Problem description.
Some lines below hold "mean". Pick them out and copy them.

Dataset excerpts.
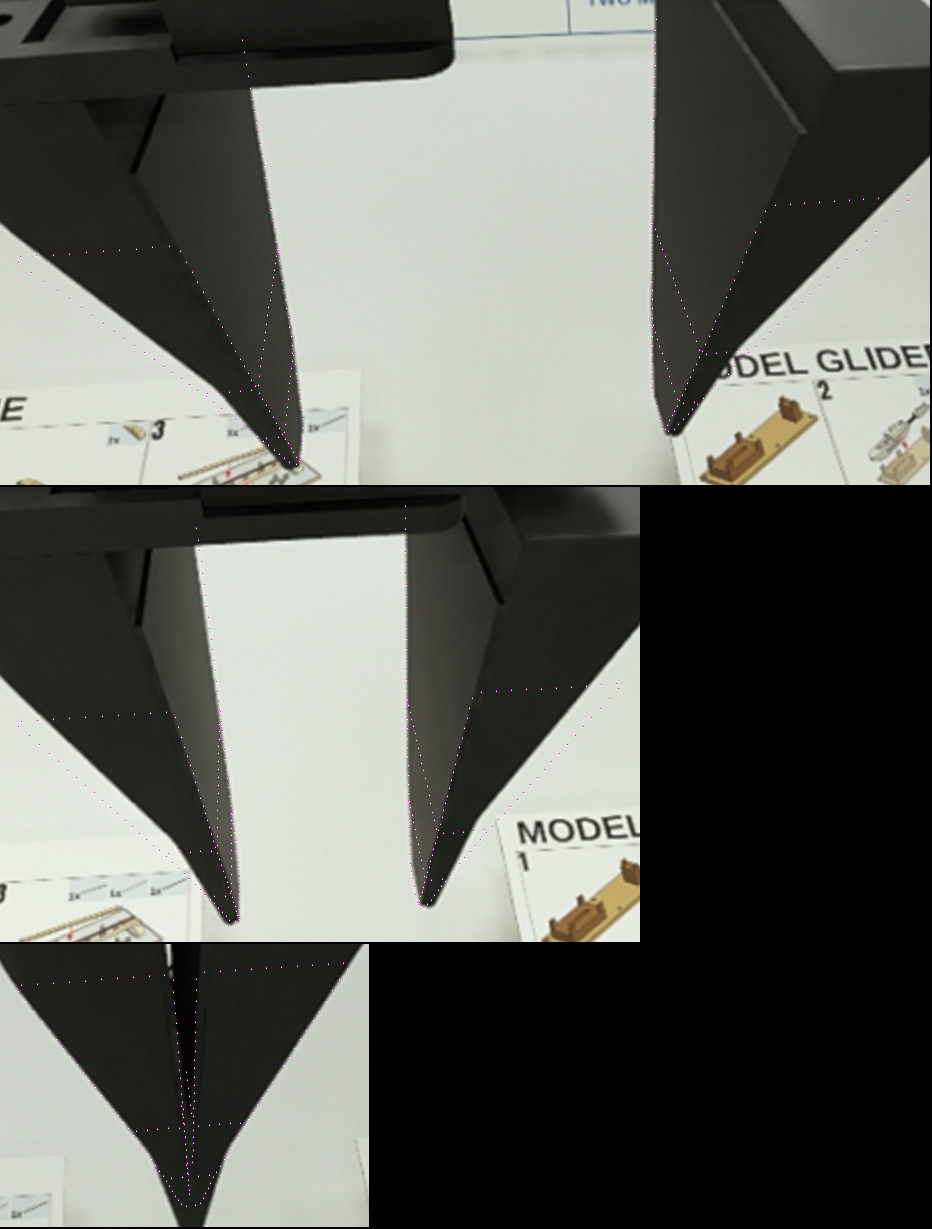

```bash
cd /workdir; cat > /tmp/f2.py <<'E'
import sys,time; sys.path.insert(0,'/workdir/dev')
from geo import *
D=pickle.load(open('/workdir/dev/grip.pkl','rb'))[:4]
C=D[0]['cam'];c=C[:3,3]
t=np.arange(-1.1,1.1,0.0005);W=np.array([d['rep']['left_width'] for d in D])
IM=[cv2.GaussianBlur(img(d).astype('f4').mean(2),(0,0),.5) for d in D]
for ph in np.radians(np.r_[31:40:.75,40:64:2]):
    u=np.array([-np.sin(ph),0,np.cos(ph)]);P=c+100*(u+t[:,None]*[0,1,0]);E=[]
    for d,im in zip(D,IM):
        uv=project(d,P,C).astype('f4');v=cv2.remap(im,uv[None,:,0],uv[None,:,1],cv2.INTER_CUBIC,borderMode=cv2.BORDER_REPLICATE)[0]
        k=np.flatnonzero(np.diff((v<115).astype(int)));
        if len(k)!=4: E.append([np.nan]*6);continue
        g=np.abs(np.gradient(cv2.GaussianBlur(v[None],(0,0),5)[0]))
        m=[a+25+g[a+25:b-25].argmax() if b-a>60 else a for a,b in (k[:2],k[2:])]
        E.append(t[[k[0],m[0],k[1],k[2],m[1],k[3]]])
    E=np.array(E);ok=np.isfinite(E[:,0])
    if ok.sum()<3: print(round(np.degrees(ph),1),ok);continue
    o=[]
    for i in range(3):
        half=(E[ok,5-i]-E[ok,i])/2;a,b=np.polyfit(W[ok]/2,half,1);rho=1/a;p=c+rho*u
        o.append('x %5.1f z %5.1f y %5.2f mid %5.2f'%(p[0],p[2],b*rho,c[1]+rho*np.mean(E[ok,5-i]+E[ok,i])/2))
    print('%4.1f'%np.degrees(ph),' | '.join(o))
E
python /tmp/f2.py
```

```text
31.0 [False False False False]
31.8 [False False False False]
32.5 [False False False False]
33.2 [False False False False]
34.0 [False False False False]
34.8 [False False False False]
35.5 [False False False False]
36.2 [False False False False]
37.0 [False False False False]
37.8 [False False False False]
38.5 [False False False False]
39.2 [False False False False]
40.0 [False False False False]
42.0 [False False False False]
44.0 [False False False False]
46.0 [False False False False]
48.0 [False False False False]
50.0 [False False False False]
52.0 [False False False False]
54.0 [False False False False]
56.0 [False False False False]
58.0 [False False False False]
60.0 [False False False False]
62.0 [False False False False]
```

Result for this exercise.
IM=[cv2.GaussianBlur(img(d).astype('f4').mean(2),(0,0),.5) for d in D]
        o.append('x %5.1f z %5.1f y %5.2f mid %5.2f'%(p[0],p[2],b*rho,c[1]+rho*np.mean(E[ok,5-i]+E[ok,i])/2))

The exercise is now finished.